USA: Artificial Intelligence Microrobots Can be Taught to Swim with Deep Reinforcement Learning
With the help of Artificial Intelligence (AI), researchers are able to teach swimming to microbots that could only perform relatively simple maneuvers with fixed locomotory gaits previously. Now, microbots can learn swimming and also adapt to changing conditions.
New Jersey/USA – Researchers from Santa Clara University, New Jersey Institute of Technology and the University of Hong Kong have been able to successfully teach microrobots how to swim via deep reinforcement learning, marking a substantial leap in the progression of microswimming capability.
There has been tremendous interest in developing artificial microswimmers that can navigate the world similarly to naturally-occuring swimming microorganisms, like bacteria. Such microswimmers provide promise for a vast array of future biomedical applications, such as targeted drug delivery and microsurgery. Yet, most artificial microswimmers to date can only perform relatively simple maneuvers with fixed locomotory gaits.
In the researchers’ study published in Communications Physics, they reasoned microswimmers could learn — and adapt to changing conditions — through AI. Much like humans learning to swim require reinforcement learning and feedback to stay afloat and propel in various directions under changing conditions, so too must microswimmers, though with their unique set of challenges imposed by physics in the microscopic world.
"Being able to swim at the micro-scale by itself is a challenging task," said On Shun Pak, associate professor of mechanical engineering at Santa Clara University. “When you want a microswimmer to perform more sophisticated maneuvers, the design of their locomotory gaits can quickly become intractable."
By combining artificial neural networks with reinforcement learning, the team successfully taught a simple microswimmer to swim and navigate toward any arbitrary direction.
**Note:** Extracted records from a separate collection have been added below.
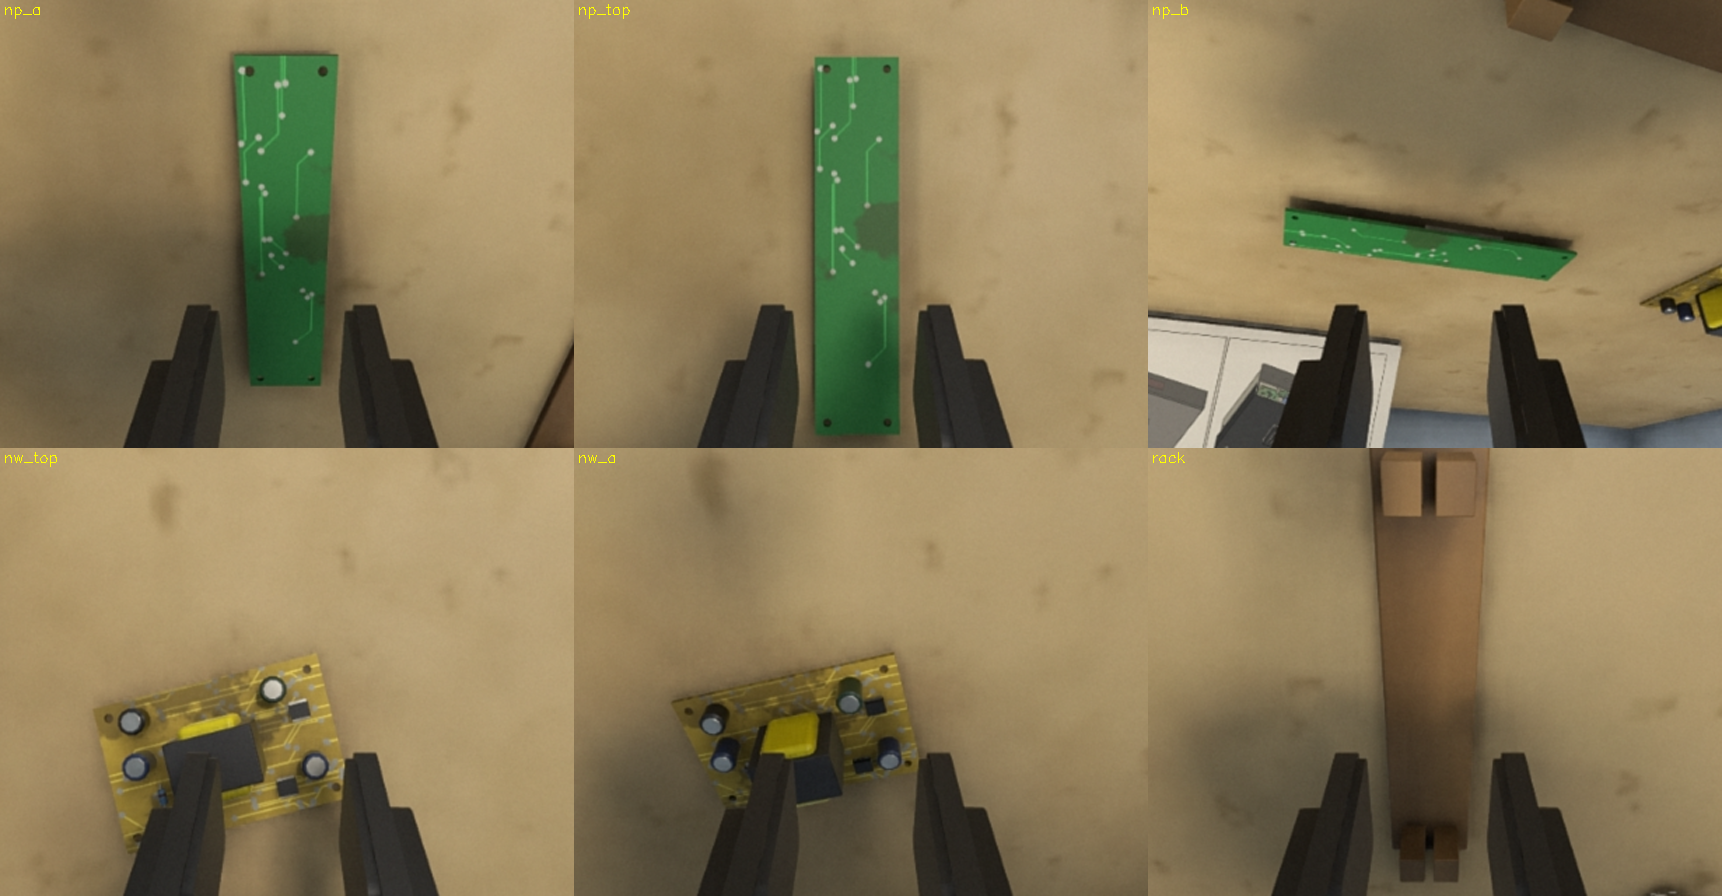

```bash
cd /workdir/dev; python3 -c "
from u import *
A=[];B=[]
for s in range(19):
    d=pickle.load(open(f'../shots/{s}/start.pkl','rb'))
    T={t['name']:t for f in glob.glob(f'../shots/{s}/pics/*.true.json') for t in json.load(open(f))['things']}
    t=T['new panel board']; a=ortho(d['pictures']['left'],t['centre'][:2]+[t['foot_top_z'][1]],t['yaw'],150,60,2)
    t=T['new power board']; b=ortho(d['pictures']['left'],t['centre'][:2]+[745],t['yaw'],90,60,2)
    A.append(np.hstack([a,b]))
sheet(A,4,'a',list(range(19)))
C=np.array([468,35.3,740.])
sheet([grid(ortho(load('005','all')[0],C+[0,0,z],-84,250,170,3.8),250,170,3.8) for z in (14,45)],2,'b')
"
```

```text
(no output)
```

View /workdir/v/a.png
When the swimmer moves in certain ways, it receives feedback on how good the particular action is. The swimmer then progressively learns how to swim based on its experiences interacting with the surrounding environment.
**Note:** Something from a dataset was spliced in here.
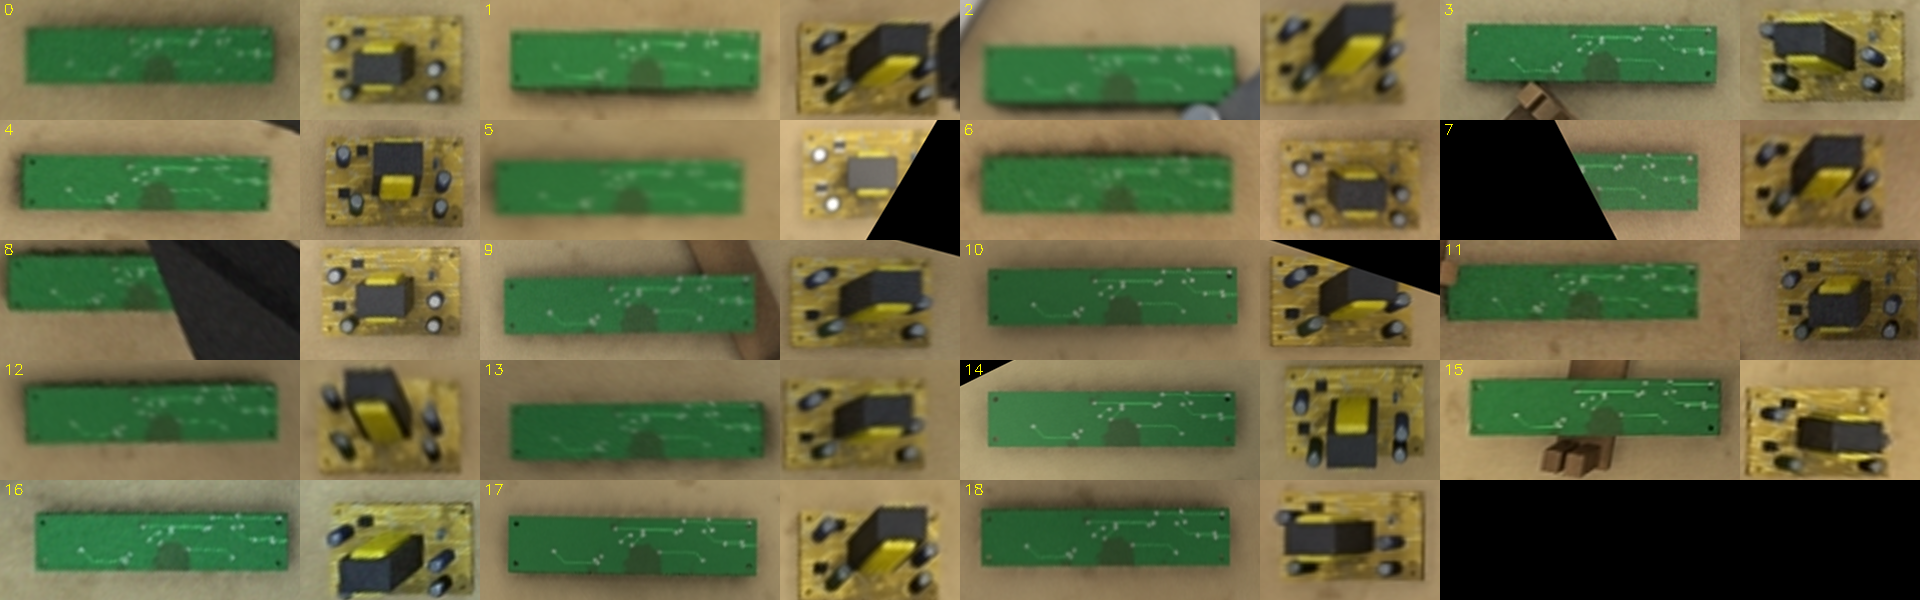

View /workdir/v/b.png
“Similar to a human learning how to swim, the microswimmer learns how to move its ‘body parts’ — in this case three microparticles and extensible links — to self-propel and turn,” said Alan Tsang, assistant professor of mechanical engineering at the University of Hong Kong. “It does so without relying on human knowledge but only on a machine learning algorithm.”
As a demonstration of the powerful ability of the swimmer, the researchers showed that it could follow a complex path without being explicitly programmed. They also demonstrated the robust performance of the swimmer in navigating under the perturbations arising from external fluid flows.
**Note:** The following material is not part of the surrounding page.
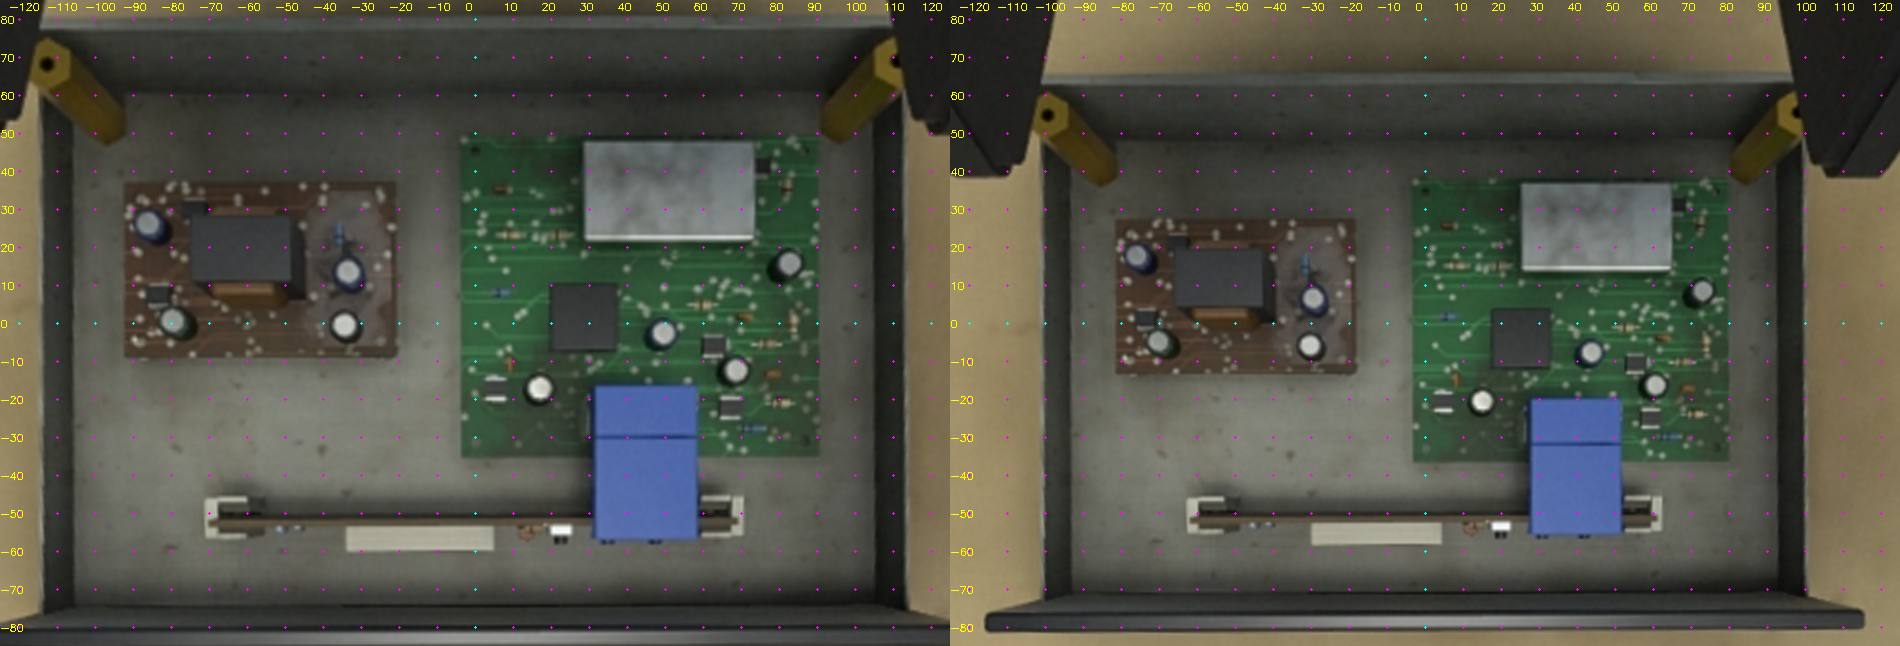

"This is our first step in tackling the challenge of developing microswimmers that can adapt like biological cells in navigating complex environments autonomously," said Yuan-nan Young, professor of mathematical sciences at New Jersey Institute of Technology.
Such adaptive behaviors are crucial for future biomedical applications of artificial microswimmers in complex media with uncontrolled and unpredictable environmental factors.
"This work is a key example of how the rapid development of artificial intelligence may be exploited to tackle unresolved challenges in locomotion problems in fluid dynamics,” said Arnold Mathijssen, an expert on microrobots and biophysics at the University of Pennsylvania, who was not involved in the research. “The integration between machine learning and microswimmers in this work will spark further connections between these two highly active research areas.”